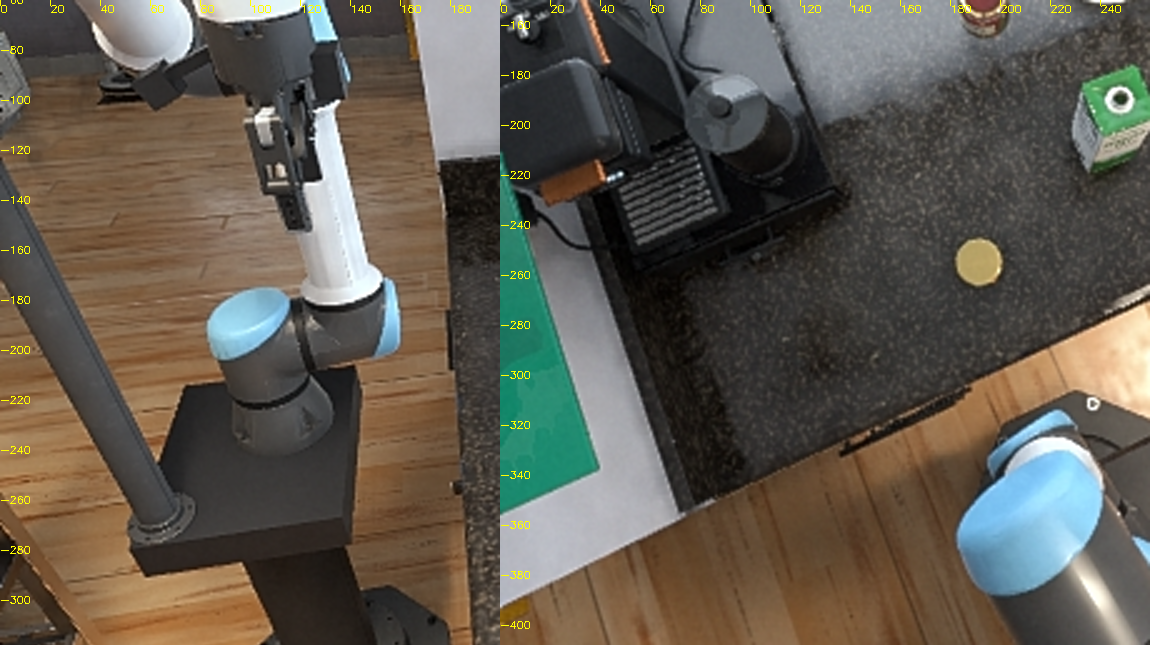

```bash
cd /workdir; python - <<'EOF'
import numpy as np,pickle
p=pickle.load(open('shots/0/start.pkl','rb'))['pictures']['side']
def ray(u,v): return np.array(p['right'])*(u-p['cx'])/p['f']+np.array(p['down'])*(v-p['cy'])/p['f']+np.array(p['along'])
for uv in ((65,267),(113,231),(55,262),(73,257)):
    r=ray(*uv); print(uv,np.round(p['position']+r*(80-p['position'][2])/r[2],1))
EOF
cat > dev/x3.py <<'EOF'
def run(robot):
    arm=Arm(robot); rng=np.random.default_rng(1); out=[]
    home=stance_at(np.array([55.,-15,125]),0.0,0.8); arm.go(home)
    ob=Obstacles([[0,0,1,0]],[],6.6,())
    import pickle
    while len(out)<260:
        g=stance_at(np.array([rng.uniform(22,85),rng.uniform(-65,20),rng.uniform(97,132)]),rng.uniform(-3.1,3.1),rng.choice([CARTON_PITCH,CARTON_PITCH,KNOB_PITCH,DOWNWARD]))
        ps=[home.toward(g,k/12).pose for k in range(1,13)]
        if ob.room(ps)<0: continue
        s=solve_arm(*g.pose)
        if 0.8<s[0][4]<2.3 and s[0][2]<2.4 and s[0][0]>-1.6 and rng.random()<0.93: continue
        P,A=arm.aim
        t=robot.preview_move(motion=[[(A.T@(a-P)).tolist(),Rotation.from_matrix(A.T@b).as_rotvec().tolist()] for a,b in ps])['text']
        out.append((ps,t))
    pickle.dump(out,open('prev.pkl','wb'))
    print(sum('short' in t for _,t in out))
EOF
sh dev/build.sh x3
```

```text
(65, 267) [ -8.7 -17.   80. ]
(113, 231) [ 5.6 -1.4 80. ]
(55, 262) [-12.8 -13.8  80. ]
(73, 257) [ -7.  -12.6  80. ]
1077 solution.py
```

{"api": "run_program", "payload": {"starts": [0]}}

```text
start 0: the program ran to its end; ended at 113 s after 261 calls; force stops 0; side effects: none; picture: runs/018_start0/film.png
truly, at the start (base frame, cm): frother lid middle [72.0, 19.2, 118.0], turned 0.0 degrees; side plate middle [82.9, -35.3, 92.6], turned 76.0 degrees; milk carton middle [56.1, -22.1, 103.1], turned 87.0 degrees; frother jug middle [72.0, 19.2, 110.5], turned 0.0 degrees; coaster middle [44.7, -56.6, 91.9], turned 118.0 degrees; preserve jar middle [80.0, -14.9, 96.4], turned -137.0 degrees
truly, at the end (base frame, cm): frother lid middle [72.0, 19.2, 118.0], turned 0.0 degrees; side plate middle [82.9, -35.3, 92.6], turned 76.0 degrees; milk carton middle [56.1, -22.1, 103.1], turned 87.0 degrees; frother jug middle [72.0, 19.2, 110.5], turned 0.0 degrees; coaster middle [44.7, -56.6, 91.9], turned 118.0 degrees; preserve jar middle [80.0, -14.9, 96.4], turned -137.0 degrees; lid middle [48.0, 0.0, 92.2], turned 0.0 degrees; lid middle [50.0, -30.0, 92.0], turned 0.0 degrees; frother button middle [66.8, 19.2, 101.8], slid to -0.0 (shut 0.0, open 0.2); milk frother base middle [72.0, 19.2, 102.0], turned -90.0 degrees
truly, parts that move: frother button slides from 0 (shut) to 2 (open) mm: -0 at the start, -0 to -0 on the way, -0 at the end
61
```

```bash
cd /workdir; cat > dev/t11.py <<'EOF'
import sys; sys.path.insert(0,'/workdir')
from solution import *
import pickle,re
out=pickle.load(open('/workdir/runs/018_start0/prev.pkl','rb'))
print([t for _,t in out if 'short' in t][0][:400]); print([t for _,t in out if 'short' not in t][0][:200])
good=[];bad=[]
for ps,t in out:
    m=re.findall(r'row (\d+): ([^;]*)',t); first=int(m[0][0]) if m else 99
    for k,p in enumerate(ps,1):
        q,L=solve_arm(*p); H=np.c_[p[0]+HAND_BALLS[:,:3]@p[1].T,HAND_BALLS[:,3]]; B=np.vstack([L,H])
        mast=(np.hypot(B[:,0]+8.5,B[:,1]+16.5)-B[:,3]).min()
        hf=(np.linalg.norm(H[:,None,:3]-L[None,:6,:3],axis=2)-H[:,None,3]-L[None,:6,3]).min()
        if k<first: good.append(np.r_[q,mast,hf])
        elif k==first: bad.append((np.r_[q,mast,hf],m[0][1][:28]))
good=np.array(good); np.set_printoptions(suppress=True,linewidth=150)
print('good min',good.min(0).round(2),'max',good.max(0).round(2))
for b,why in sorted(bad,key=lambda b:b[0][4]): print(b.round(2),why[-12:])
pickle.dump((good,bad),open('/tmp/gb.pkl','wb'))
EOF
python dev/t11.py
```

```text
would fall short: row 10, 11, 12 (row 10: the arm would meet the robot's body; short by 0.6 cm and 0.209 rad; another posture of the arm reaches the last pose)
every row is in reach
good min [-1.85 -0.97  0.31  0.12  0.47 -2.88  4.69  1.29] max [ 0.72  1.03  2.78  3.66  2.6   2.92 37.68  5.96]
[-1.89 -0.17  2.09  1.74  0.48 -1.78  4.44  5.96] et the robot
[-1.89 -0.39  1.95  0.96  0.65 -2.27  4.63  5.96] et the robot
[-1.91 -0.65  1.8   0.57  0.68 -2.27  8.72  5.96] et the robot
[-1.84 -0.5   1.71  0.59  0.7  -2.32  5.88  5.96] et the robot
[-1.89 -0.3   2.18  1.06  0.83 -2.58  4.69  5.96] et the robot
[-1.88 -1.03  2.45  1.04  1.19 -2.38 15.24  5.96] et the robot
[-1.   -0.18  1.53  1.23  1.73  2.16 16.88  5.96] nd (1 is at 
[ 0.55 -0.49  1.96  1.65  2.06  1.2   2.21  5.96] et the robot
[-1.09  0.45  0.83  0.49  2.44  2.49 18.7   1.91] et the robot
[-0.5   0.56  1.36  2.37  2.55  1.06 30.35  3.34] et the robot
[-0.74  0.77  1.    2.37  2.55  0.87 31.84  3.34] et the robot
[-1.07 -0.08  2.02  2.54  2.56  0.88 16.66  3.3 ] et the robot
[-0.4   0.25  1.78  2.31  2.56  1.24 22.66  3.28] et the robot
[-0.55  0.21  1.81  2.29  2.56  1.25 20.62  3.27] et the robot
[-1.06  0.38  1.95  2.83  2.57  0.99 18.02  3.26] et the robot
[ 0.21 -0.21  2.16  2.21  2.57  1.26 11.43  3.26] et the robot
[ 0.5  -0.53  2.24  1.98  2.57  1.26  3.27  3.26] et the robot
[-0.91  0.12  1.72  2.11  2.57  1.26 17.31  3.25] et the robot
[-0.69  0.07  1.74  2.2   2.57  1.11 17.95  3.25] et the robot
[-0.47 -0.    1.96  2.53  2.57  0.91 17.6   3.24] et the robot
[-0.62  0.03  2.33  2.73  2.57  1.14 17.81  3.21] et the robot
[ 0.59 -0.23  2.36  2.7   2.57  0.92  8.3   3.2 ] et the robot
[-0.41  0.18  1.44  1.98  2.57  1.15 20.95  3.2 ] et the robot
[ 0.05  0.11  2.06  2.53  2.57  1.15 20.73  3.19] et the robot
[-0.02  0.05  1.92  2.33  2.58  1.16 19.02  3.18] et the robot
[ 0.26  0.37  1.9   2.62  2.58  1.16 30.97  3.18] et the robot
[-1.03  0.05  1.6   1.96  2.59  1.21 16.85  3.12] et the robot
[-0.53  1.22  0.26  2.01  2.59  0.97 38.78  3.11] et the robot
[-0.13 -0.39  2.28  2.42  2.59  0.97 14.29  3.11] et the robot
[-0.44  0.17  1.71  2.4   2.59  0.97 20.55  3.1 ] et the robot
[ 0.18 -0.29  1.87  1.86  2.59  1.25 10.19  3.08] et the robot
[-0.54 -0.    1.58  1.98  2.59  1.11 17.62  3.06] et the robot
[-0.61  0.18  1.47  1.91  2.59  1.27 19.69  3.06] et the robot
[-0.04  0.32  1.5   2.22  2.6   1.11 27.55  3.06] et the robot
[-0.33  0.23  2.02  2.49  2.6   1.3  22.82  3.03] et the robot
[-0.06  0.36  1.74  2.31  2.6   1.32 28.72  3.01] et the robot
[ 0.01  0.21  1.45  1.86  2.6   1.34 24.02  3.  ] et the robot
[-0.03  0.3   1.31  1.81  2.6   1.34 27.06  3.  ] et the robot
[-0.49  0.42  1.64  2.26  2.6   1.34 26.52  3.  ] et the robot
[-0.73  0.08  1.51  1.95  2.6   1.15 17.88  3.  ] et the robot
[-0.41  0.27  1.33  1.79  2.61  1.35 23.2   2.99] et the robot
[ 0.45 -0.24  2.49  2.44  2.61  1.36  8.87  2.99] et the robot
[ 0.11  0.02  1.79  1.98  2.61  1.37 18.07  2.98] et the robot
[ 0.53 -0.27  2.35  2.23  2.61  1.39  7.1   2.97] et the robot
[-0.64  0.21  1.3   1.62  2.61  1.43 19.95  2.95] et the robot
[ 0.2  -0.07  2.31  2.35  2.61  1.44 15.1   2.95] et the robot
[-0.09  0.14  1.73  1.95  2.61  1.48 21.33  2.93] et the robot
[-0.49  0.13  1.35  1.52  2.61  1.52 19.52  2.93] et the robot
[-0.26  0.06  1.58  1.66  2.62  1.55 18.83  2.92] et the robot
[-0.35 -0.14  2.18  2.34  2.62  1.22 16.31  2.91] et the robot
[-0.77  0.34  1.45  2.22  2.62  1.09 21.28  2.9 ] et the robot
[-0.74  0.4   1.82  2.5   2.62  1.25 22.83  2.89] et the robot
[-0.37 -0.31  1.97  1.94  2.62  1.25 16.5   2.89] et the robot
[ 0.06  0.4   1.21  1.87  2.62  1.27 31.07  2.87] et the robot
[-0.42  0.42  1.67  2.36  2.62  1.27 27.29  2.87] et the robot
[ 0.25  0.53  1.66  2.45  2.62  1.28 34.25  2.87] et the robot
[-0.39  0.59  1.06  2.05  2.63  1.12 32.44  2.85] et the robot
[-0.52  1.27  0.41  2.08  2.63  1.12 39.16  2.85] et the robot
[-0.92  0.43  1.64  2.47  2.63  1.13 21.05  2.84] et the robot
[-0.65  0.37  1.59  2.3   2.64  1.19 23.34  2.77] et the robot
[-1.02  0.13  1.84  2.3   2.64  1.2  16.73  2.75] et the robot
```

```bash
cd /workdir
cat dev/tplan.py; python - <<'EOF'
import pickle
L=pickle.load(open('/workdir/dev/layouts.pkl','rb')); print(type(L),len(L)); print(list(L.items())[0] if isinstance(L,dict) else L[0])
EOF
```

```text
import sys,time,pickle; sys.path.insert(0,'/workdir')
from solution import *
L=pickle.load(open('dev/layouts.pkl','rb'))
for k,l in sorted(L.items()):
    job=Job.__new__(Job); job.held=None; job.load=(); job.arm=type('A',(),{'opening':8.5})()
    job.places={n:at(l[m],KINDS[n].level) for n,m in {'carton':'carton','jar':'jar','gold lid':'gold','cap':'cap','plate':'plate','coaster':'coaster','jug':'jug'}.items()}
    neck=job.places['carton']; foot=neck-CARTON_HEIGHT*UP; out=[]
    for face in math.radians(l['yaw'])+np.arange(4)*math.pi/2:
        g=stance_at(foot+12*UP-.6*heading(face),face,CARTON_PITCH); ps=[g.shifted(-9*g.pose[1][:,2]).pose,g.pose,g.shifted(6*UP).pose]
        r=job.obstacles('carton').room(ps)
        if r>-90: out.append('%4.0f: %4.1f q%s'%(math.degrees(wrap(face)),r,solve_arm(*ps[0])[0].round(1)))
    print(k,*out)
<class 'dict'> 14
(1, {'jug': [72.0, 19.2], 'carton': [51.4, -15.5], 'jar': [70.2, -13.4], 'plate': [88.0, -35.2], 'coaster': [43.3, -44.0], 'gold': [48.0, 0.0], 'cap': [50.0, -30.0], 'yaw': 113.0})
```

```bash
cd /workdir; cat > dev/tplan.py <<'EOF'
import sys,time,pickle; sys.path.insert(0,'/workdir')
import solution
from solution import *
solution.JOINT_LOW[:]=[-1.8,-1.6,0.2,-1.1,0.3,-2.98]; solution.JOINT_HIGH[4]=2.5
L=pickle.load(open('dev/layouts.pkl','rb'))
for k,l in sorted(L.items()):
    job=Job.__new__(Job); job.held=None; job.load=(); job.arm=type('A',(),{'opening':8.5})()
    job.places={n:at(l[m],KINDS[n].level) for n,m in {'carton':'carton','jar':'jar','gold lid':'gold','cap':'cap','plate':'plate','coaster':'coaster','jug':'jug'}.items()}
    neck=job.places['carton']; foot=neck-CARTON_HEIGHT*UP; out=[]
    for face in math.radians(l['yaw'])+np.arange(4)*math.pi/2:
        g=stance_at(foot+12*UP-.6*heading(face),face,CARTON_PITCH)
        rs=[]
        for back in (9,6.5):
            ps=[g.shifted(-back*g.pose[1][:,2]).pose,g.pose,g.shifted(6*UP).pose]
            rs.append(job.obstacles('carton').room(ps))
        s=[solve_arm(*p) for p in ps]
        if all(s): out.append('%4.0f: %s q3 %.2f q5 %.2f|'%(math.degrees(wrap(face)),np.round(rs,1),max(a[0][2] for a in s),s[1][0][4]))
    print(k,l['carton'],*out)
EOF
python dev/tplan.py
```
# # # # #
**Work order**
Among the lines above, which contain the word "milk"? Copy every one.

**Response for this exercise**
truly, at the start (base frame, cm): frother lid middle [72.0, 19.2, 118.0], turned 0.0 degrees; side plate middle [82.9, -35.3, 92.6], turned 76.0 degrees; milk carton middle [56.1, -22.1, 103.1], turned 87.0 degrees; frother jug middle [72.0, 19.2, 110.5], turned 0.0 degrees; coaster middle [44.7, -56.6, 91.9], turned 118.0 degrees; preserve jar middle [80.0, -14.9, 96.4], turned -137.0 degrees
truly, at the end (base frame, cm): frother lid middle [72.0, 19.2, 118.0], turned 0.0 degrees; side plate middle [82.9, -35.3, 92.6], turned 76.0 degrees; milk carton middle [56.1, -22.1, 103.1], turned 87.0 degrees; frother jug middle [72.0, 19.2, 110.5], turned 0.0 degrees; coaster middle [44.7, -56.6, 91.9], turned 118.0 degrees; preserve jar middle [80.0, -14.9, 96.4], turned -137.0 degrees; lid middle [48.0, 0.0, 92.2], turned 0.0 degrees; lid middle [50.0, -30.0, 92.0], turned 0.0 degrees; frother button middle [66.8, 19.2, 101.8], slid to -0.0 (shut 0.0, open 0.2); milk frother base middle [72.0, 19.2, 102.0], turned -90.0 degrees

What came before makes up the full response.